Lectio magistralis di Haruki Murakami Un piccolo falò nella caverna

Lectio magistralis di Haruki Murakami Un piccolo falò nella caverna

Premio Lattes Grinzane 2019

Haruki Murakami

vincitore sezione La Quercia

Lectio magistralis

Un piccolo falò nella caverna

(traduzione di Antonietta Pastore)

 

©  2019 Haruki Murakami
Tutti i diritti riservati. Riproduzione vietata / All rights reserved. Reproduction prohibited.

 

Scrivere narrativa, di questo vi parlerò oggi. Potrei affrontare il problema del riscaldamento globale, o quello delle armi nucleari, ma forse l’argomento che conosco meglio, in maniera più concreta e dettagliata, credo proprio che sia il modo di scrivere un romanzo.

L’idea di scrivere mi è venuta per la prima volta quando avevo ventinove anni. Era il 1978, quindi da allora ne sono passati quarantuno. Fino a quell’età, non ci avevo nemmeno provato. Adoravo leggere, da quando sono entrato alla scuola media sprofondavo nella lettura di opere letterarie appena avevo del tempo libero, e leggevo per ore come trasognato, ma l’idea di poter essere io l’autore di un libro non mi sfiorava nemmeno. Naturalmente mi è successo di pensare che sarebbe stato bello, riuscire a scrivere qualcosa, ma ero convinto di non averne la capacità.

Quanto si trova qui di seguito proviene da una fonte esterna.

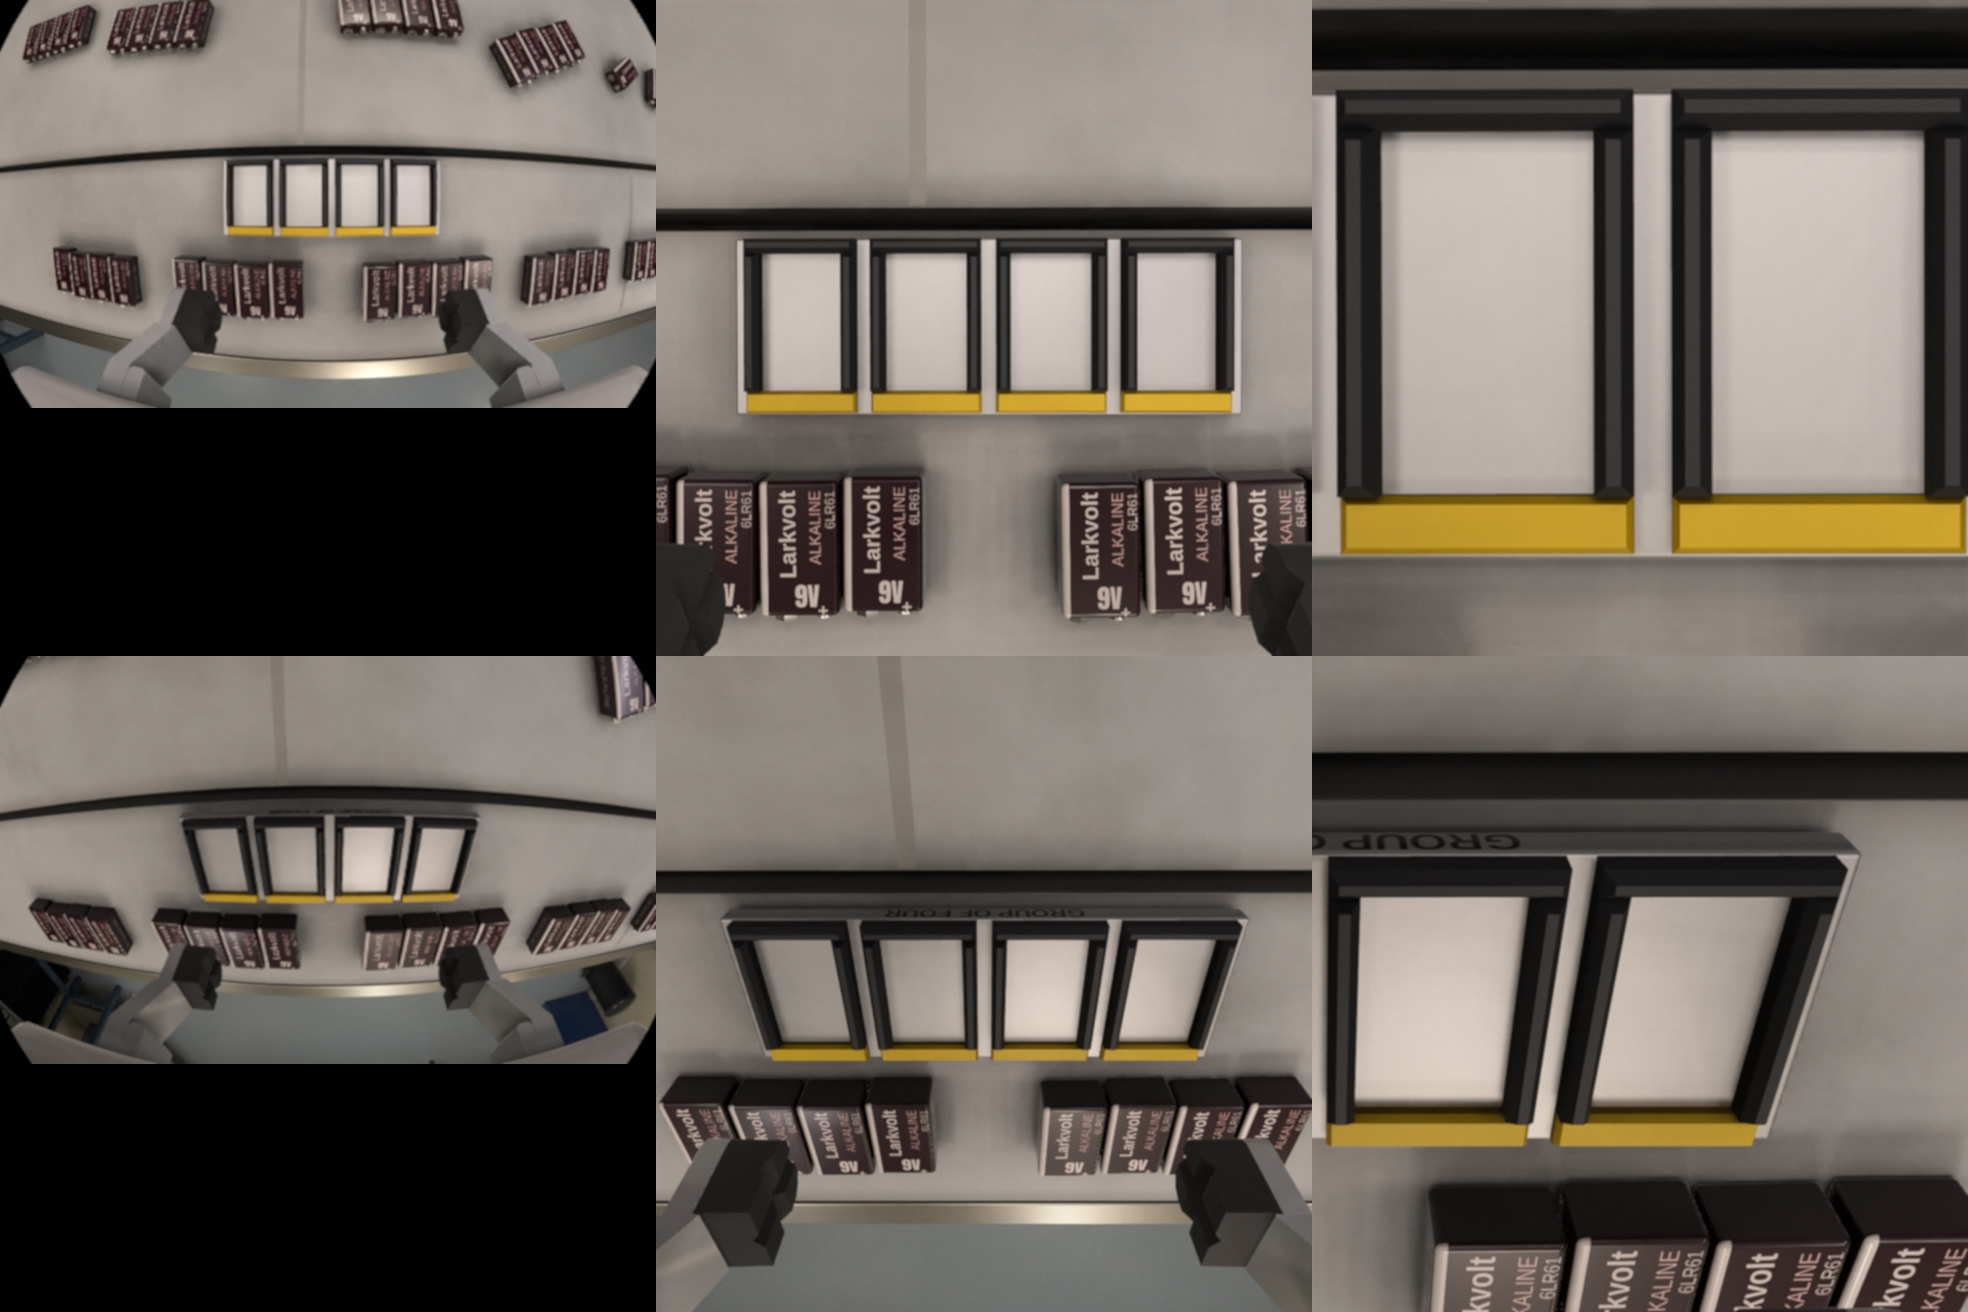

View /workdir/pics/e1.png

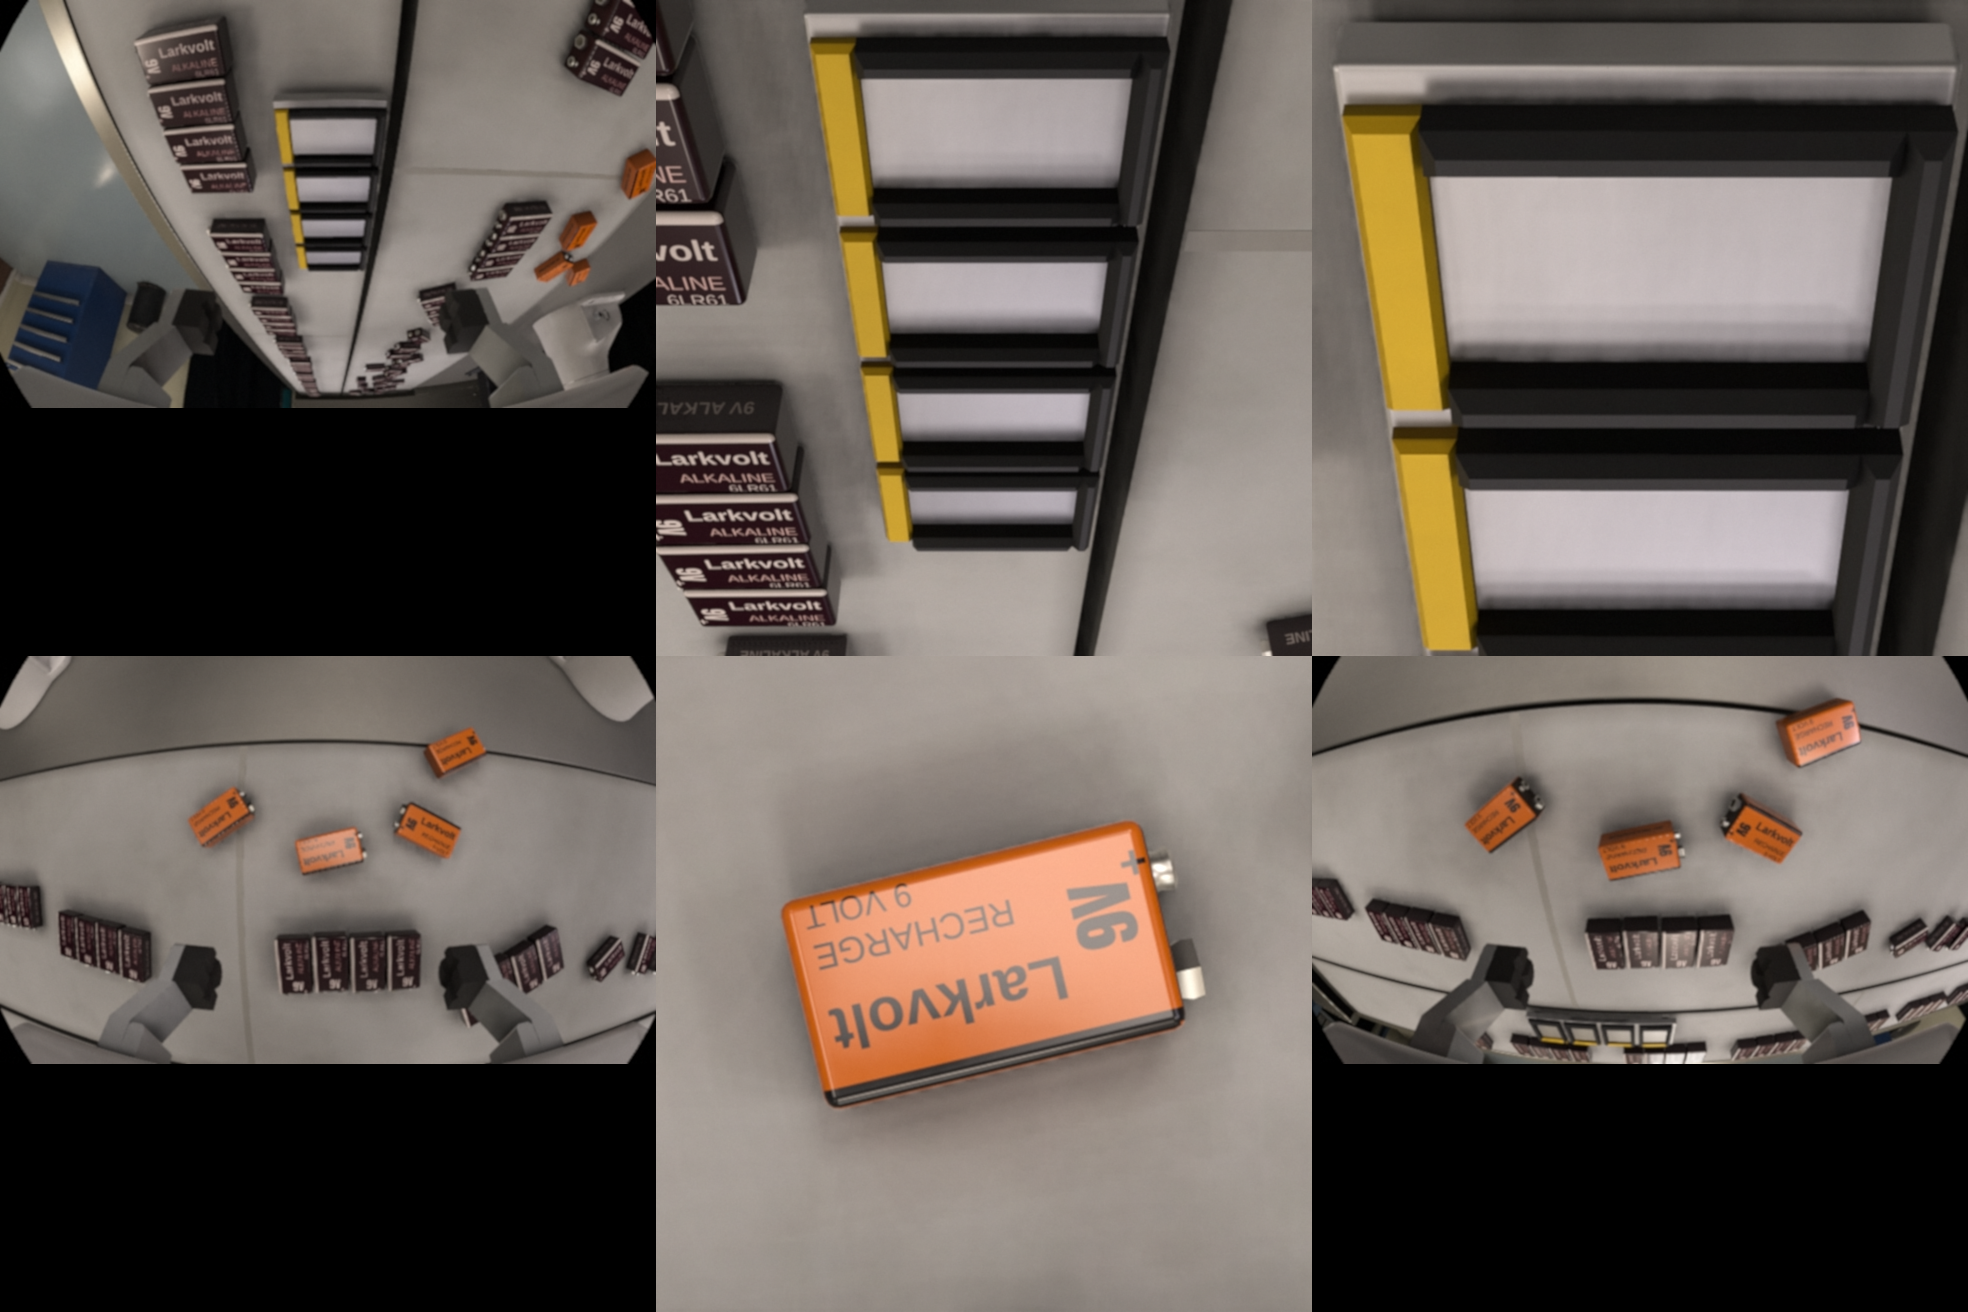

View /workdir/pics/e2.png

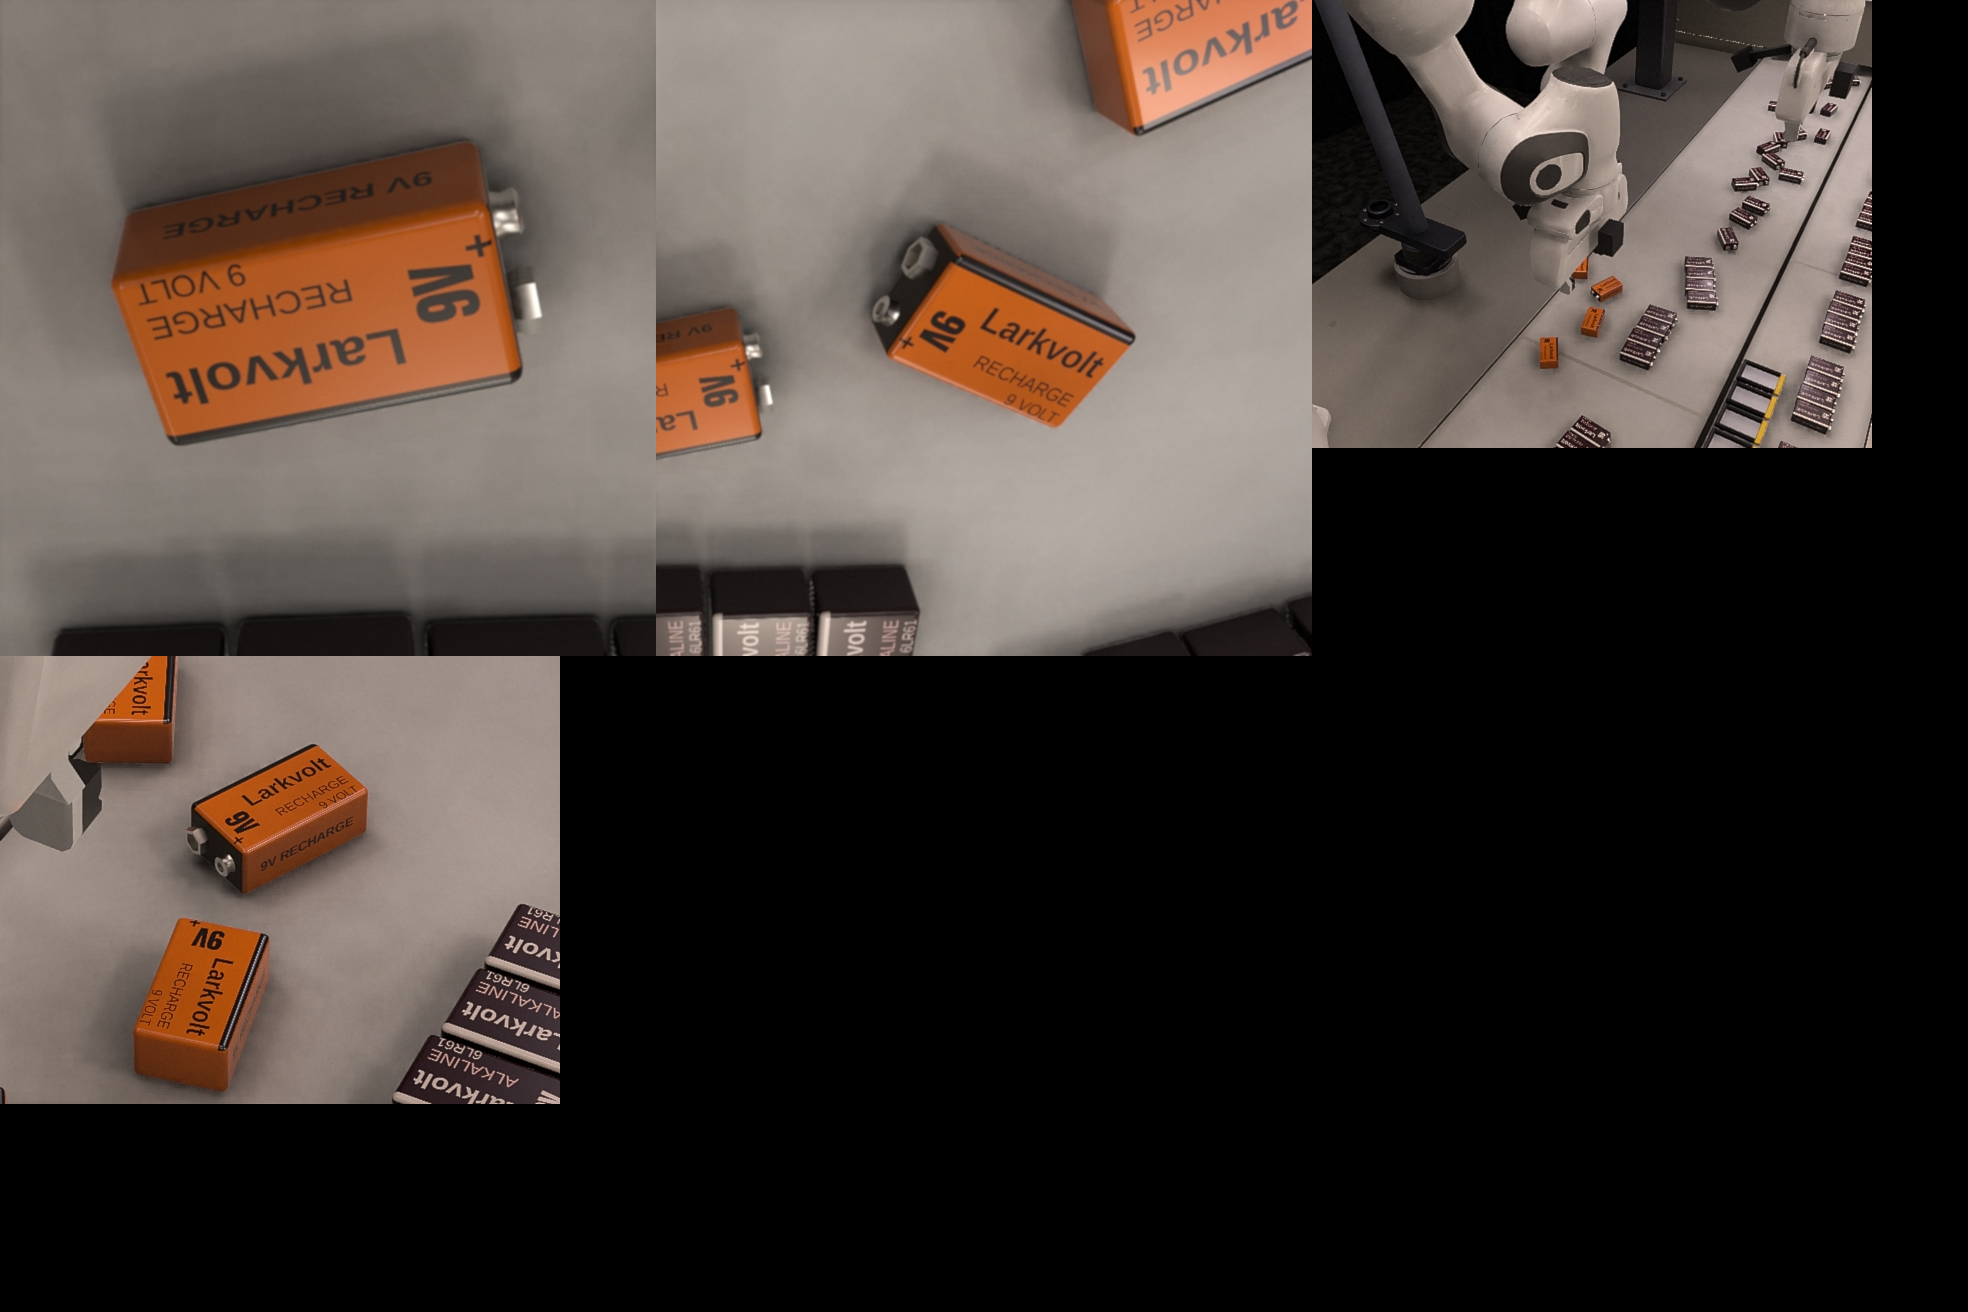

Il fatto è che alla mia giovane età adoravo autori come Balzac, Dostoevskij, Dickens, Franz Kafka, e non era concepibile che qualcuno come me potesse mai essere alla loro altezza. Era una cosa del tutto evidente, quindi non nutrivo il desiderio insensato di diventare uno scrittore.  Un romanzo era qualcosa che potevo leggere traendone grande piacere, non qualcosa che potessi creare io, questa era la mia sensata opinione nei confronti della letteratura.

Oltre a leggere, mi piaceva moltissimo ascoltare musica, soprattutto musica jazz, collezionavo con fervore dischi su dischi. Così all’età di ventiquattro anni ho aperto una specie di jazz-bar. A quell’epoca ero già sposato, sia mia moglie che io lavoravamo, così abbiamo cominciato a mettere da parte dei soldi, abbiamo chiesto prestiti in banca, ai nostri genitori, agli amici, a destra e a manca, tanto da raggranellare una somma sufficiente ad aprire un piccolo locale in una zona periferica di Tokyo. In questo locale ho istallato un pianoforte, e nei fine-settimana offrivo performance live di giovani musicisti. Per quasi dieci anni ho condotto questa vita, che a modo suo è stata un’esperienza divertente. Il lavoro quotidiano comportava una grossa parte di fatica fisica, l’obbligo di saldare i debiti mi pesava, ma ero giovane e pieno di energia, e per di più potevo ascoltare dal mattino alla sera la musica che più mi piaceva.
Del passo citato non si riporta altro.